By the end of the Property Regularization Project, an estimated 70 percent of rural and 50 percent of urban properties (or ~43,000 land parcels) in León will have more secure, registered titles.  Thousands of disputes over property rights will be expected to have been successfully mediated and the costs in time and money of conducting property-related transactions are projected to have been reduced by 50 percent.  Together, this more secure investment climate and more efficient registration system will encourage investment and environmental protection.  Farmers who have their land titles regularized by the Project are expected to increase investment in land improvement by 32 percent over five years.  All four protected areas in León will be formally demarcated and occupant tenure will be regularized, allowing effective development and enforcement of land use management plans.

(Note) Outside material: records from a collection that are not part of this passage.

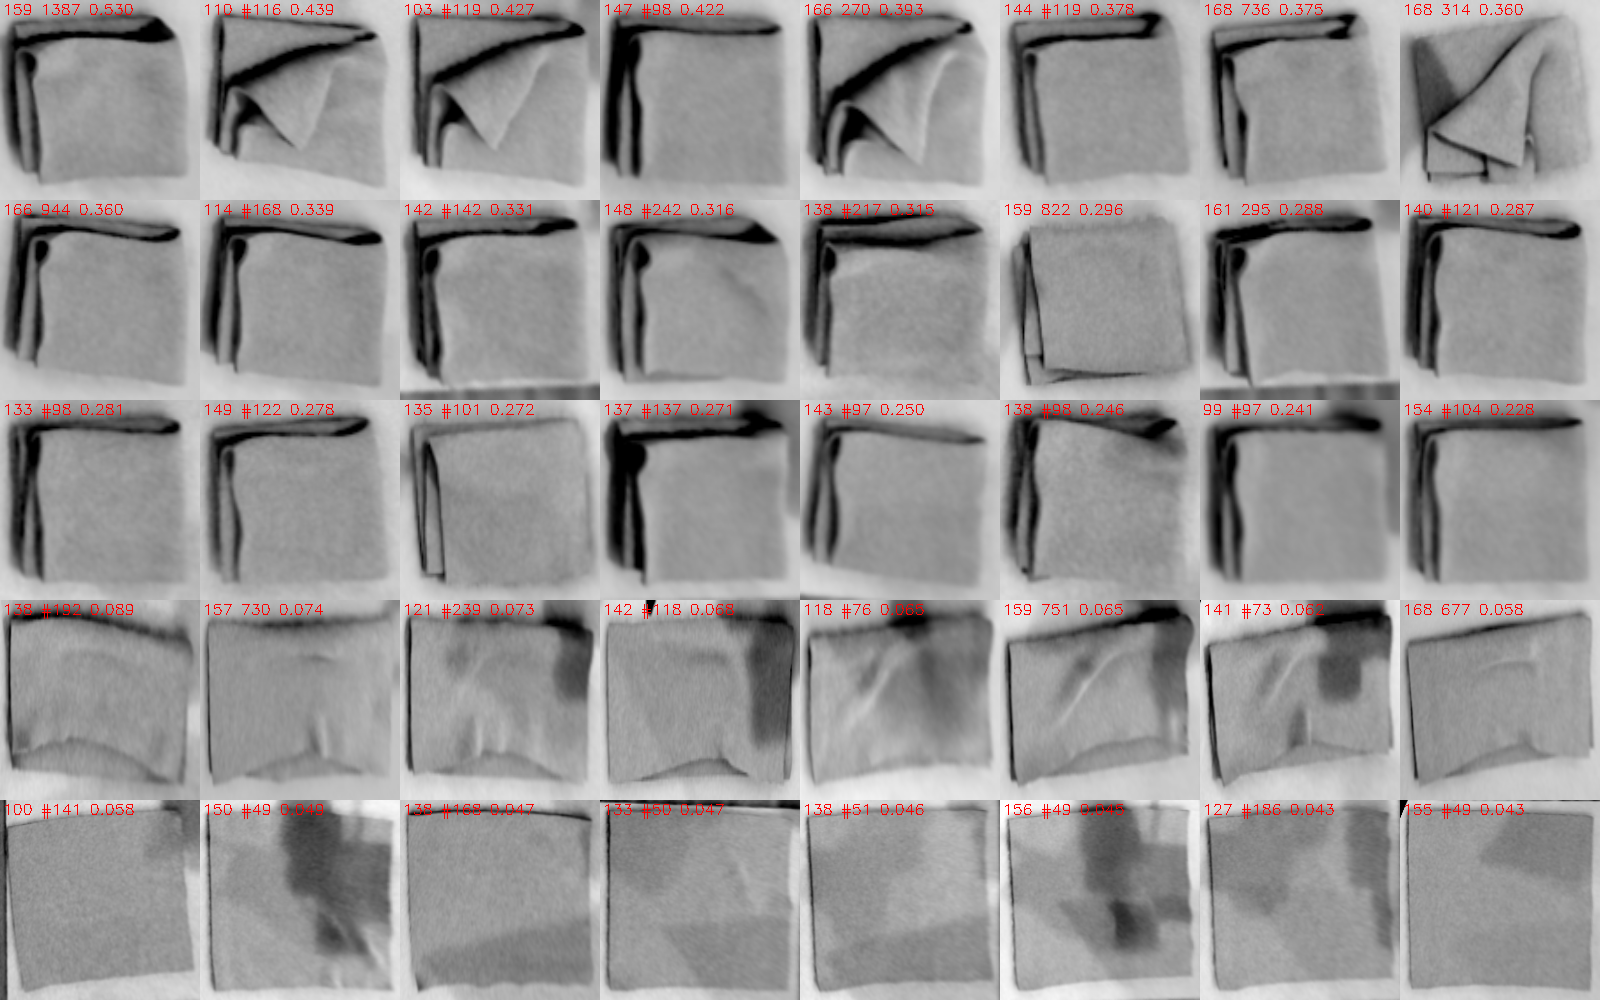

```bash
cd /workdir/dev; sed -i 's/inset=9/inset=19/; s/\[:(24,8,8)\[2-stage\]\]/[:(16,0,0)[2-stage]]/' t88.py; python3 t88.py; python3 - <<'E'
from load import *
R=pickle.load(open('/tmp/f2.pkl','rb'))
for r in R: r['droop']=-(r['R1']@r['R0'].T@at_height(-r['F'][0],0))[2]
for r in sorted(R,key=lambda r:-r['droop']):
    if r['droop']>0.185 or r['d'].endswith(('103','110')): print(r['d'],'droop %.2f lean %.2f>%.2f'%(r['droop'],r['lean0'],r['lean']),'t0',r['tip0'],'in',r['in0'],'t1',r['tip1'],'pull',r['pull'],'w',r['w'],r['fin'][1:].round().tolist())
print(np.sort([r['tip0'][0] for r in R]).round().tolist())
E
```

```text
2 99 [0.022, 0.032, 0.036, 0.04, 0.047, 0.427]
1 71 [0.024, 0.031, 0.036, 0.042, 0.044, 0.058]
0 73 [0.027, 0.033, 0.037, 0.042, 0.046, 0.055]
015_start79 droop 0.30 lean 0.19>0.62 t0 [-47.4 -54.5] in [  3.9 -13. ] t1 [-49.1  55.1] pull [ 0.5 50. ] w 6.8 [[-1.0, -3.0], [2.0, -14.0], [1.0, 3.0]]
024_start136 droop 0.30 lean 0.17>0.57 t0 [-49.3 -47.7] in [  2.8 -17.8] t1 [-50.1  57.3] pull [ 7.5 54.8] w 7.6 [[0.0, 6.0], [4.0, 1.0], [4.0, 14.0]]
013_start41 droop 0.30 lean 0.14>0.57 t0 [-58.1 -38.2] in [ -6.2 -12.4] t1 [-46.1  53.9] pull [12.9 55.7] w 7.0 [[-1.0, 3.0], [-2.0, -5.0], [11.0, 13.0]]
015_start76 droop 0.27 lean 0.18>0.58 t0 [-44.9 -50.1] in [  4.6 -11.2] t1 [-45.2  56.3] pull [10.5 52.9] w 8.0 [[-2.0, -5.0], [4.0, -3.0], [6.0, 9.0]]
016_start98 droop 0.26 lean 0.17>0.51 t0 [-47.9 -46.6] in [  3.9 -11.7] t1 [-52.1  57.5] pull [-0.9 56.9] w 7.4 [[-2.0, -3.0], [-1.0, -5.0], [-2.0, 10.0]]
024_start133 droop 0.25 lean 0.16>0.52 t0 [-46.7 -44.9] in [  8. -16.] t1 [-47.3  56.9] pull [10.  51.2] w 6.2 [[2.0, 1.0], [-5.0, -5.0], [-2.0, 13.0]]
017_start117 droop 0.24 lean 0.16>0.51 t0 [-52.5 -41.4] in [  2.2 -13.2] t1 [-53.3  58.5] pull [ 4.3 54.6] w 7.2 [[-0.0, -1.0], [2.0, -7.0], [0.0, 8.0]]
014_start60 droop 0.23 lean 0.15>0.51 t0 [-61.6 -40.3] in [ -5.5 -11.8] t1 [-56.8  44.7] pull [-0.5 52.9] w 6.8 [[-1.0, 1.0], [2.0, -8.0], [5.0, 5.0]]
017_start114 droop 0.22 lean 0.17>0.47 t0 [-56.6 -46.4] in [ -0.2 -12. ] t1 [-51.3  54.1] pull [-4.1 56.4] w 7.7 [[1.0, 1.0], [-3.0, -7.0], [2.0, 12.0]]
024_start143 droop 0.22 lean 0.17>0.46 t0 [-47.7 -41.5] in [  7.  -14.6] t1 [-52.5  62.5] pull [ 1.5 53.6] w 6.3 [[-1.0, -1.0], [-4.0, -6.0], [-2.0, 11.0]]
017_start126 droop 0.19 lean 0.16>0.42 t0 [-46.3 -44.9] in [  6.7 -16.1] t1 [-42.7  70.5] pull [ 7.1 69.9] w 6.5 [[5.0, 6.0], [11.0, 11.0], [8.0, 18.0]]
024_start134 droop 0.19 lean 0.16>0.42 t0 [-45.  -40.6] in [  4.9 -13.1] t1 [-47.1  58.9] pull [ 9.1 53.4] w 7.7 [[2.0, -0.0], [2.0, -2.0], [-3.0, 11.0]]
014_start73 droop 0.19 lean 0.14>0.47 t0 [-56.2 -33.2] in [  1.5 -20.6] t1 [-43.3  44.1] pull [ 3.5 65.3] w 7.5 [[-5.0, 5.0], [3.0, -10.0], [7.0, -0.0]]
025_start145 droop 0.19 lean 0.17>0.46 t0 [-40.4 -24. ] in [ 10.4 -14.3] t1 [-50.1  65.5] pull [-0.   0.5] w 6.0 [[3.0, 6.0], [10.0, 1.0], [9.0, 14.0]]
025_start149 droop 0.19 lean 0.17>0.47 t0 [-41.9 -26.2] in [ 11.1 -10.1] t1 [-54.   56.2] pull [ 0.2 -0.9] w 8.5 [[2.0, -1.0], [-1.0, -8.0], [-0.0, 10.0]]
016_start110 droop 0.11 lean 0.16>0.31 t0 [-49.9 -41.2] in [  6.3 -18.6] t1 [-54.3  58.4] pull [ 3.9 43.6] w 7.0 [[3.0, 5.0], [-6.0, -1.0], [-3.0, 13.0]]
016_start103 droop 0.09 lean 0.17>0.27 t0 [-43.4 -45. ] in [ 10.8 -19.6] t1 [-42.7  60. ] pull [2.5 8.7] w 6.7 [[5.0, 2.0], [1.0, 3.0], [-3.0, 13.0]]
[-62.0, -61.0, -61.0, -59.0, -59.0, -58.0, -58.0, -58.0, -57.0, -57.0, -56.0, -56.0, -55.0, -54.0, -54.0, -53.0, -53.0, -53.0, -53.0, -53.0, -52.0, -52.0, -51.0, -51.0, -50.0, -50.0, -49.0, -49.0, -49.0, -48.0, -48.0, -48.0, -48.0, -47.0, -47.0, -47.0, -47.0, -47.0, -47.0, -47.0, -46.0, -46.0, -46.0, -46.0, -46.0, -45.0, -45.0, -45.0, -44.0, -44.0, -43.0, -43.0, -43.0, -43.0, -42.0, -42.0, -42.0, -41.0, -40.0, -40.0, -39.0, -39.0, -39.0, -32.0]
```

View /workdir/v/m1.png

Road upgrades will reduce transportation costs between the region and domestic, regional and international markets for an estimated 3,300 current road users per day.  Upgrading up to 100 kilometers of secondary roads is anticipated to reduce travel times and transport costs to markets and education and health services for rural communities.   Improvements to the N-I road and the secondary roads are important for realizing the economic benefits outlined in the Rural Business Development Project as well as for stimulating new investments in Nicaragua as trade north from Managua to Honduras and El Salvador becomes more efficient and cost-effective.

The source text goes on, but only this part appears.